Oui… mais non, cette chronique va plutôt appeler un chat, un chat. On va juste parler de séries, et de sexe dans un catalogue à la Prévert.

La sexualité est trop sérieuse dans nos vies pour commencer à tourner autour du pot et utiliser des tournures niaises et imprécises : attendez-vous donc à croiser des mots comme **** ou **** voire carrément ****, mais là c’est vraiment salace, hein ? (Ah, Pierrette me dit dans l’oreillette reliée directement en métropole qu’elle mettra des « bips » quand ça sera trop cru. Je croise les **** dans ce cas !)

Mais cela signifie surtout que, pour une fois, ce papier numérique s’adressera exclusivement aux adultes, donc les boutonneux puceaux, passez votre chemin, allez plutôt lire les chroniques précédentes, vous y apprendrez des trucs sympas pour épater vos copines de lycée et peut-être que sur un malentendu … Bref, les ados, barrez-vous, et avant de partir pensez à passer de temps en temps un coup de lingette javellisée sur votre clavier, ça tue tous les restes biologiques incompatibles avec l’informatique et ça fera plaisir à votre mère que votre piaule ne sente pas toujours la crevette morte …

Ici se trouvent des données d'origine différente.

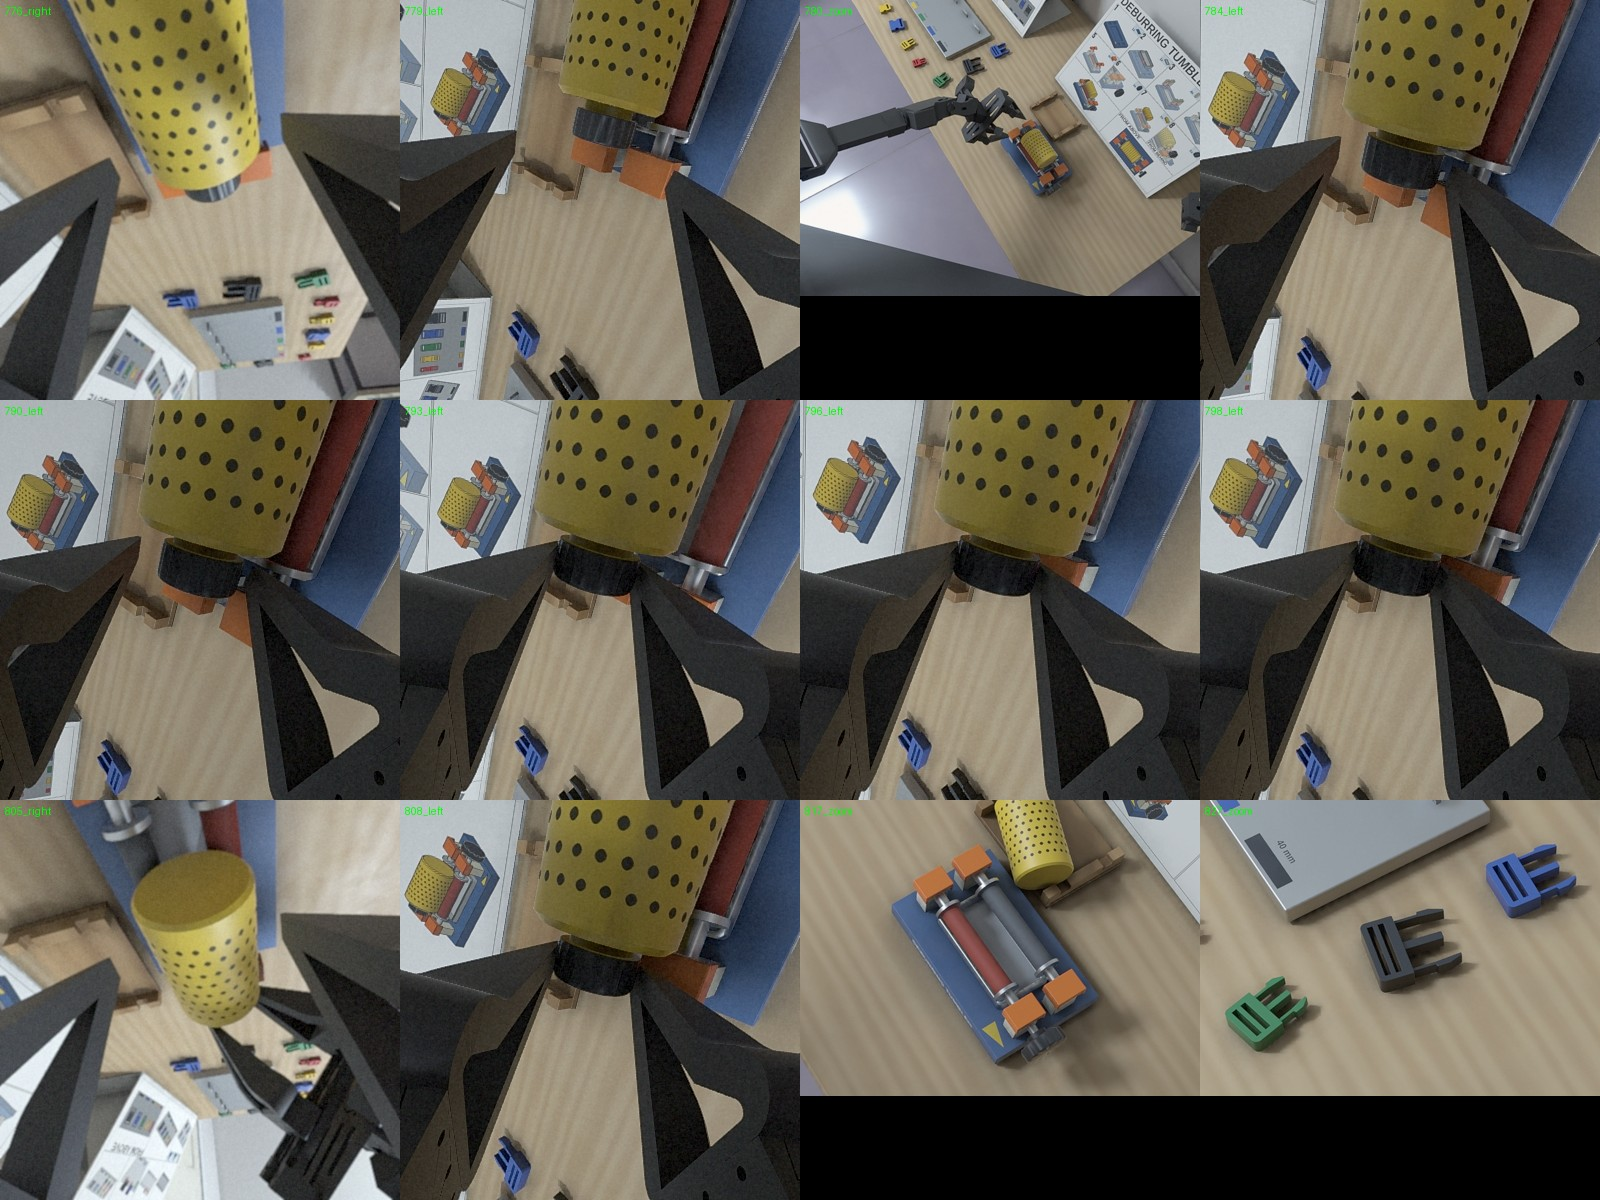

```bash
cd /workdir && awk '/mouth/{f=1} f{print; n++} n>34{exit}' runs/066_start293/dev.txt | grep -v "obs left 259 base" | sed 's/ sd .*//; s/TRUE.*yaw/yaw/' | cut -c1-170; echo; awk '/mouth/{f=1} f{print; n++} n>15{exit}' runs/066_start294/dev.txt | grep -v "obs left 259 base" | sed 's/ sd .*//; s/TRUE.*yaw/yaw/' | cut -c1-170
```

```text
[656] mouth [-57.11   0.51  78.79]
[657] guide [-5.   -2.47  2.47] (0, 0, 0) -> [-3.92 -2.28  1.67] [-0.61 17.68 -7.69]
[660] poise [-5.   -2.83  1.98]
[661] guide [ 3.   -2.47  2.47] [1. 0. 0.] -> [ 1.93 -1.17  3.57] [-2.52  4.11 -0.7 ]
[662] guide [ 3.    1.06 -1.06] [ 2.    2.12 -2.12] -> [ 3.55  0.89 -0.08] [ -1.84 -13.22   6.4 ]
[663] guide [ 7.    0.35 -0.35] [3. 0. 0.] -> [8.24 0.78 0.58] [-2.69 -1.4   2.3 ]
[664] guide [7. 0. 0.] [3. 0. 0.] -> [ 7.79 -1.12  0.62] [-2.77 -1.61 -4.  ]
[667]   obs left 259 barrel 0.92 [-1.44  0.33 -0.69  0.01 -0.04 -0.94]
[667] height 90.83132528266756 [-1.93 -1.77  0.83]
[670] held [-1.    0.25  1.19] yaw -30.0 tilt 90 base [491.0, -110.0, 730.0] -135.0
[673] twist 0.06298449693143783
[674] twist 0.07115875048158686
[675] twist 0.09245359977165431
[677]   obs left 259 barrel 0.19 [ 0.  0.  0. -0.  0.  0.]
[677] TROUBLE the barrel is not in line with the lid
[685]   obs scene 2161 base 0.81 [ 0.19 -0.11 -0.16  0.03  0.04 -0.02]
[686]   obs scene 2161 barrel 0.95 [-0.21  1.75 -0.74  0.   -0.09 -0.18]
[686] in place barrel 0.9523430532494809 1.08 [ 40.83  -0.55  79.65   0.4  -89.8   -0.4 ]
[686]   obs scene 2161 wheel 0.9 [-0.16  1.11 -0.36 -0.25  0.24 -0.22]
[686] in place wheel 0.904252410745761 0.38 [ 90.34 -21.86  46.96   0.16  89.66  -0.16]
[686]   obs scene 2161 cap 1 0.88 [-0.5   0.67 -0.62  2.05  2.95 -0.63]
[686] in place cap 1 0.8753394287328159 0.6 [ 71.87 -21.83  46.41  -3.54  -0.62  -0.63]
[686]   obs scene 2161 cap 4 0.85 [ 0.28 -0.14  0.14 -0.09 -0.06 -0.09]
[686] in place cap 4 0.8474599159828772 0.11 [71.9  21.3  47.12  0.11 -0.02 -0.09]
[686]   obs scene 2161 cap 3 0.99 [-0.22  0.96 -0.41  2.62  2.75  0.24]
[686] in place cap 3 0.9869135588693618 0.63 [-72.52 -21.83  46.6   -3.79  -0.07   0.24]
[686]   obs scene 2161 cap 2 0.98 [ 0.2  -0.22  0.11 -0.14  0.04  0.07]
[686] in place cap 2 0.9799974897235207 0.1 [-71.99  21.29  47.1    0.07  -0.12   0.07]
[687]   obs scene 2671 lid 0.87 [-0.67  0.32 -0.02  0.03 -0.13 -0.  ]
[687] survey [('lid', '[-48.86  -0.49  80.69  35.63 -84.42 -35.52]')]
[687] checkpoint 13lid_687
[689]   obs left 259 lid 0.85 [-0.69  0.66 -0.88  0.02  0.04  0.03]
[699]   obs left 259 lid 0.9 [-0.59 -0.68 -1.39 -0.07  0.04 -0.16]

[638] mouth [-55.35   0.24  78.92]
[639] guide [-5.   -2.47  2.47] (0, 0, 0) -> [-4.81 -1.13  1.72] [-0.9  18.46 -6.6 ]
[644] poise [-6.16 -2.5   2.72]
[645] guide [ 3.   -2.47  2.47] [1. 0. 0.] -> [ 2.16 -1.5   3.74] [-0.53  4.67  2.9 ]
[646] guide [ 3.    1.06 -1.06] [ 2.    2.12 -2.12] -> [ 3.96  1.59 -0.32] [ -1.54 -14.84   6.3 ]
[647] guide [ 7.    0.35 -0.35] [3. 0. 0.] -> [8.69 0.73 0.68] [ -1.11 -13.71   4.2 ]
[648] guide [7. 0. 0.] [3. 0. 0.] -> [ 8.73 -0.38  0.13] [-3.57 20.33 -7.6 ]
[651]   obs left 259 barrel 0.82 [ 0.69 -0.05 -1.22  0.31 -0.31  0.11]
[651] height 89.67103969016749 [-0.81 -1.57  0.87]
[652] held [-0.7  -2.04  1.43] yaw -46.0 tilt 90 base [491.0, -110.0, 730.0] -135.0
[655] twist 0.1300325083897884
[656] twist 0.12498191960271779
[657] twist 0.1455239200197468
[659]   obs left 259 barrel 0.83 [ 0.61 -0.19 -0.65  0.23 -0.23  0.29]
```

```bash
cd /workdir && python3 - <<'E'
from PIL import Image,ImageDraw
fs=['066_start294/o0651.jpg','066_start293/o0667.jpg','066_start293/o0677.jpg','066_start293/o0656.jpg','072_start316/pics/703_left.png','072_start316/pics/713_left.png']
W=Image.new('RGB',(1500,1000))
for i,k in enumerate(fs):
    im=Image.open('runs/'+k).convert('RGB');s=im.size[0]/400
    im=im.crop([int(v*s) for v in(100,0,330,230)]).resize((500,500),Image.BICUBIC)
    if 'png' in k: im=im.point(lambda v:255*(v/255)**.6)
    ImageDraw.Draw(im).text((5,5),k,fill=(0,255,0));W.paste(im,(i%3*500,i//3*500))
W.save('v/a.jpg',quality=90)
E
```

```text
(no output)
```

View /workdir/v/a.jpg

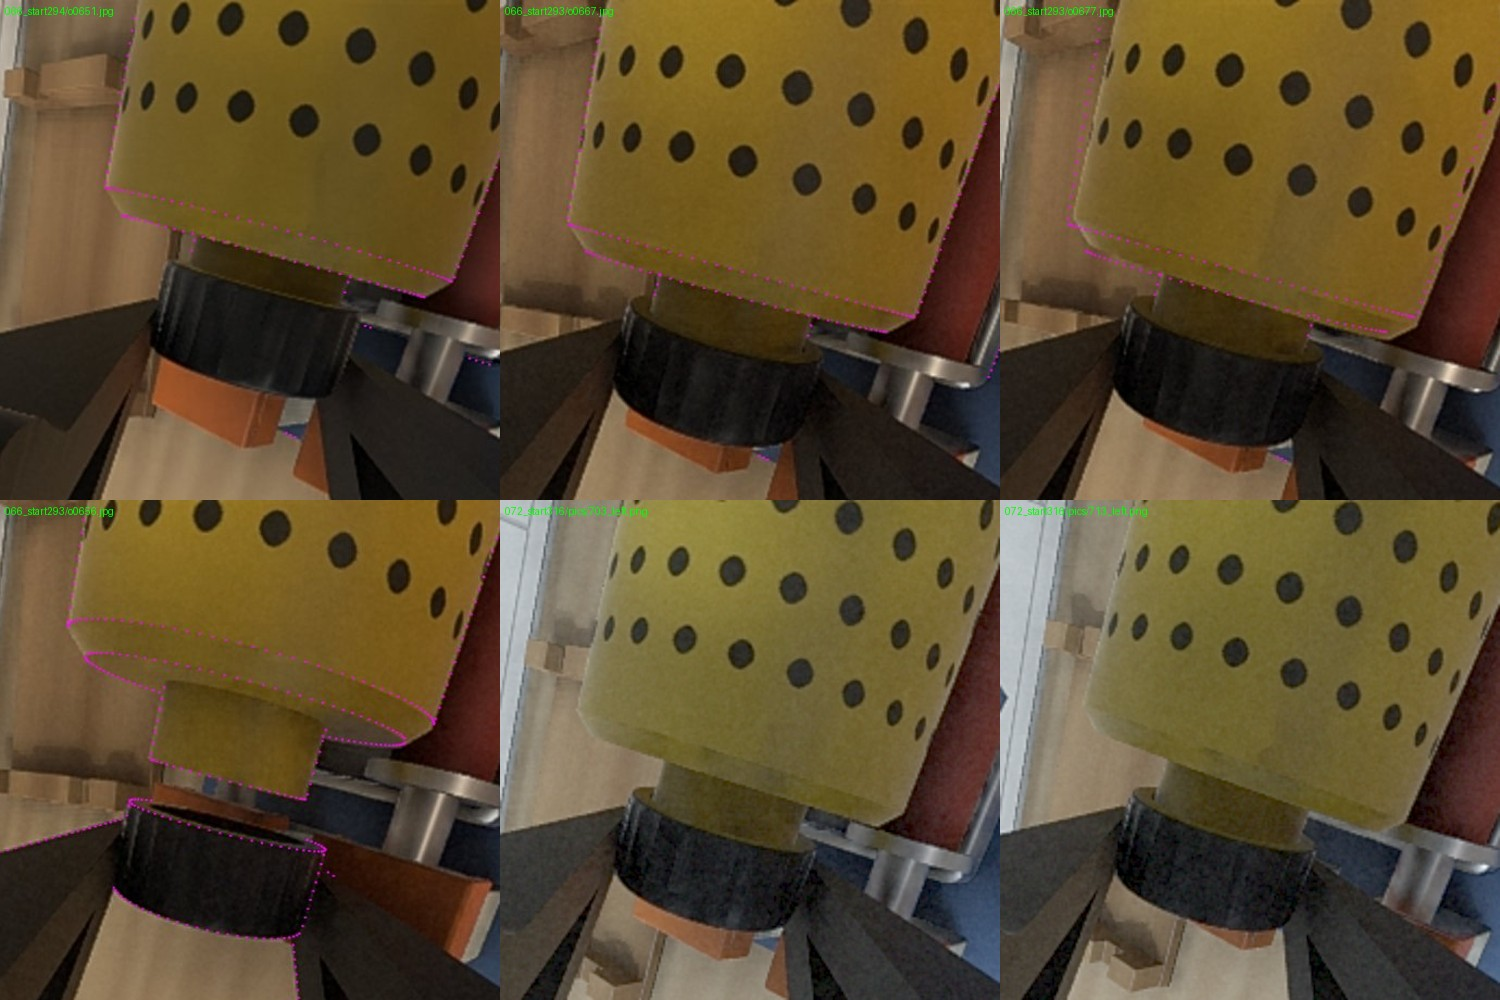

Pendant longtemps, le sexe n’existait tout simplement pas dans les séries US. Simple divertissement familial, il était hors de question de montrer autre chose qu’un vague chaste baiser de loin en loin si vraiment on voulait se montrer révolutionnaire. Au nom de préjugés moraux forts, et à cause du risque de censure immédiate, montrer ne serait-ce qu’une fesse ou un décolleté trop plongeant aurait de suite fait sauter les standards téléphoniques des prods de ces gros hypocrites de Ricains…

Mais, quand même, ne les jugeons pas trop vite. Le principe a été (et est encore souvent) de proposer, non des êtres humains complexes et complets, mais des personnages archétypiques, voire monomaniaques.
(Hein ? Quoi ? … Hum, hum, on me dit à l’oreille que l’audience du site est en forte baisse, à cause du charabia utilisé juste avant. Pas de panique, je redresse la barre illico!)

Donc en résumé : les séries ne montrent que ce qui est utile à l’histoire, point barre.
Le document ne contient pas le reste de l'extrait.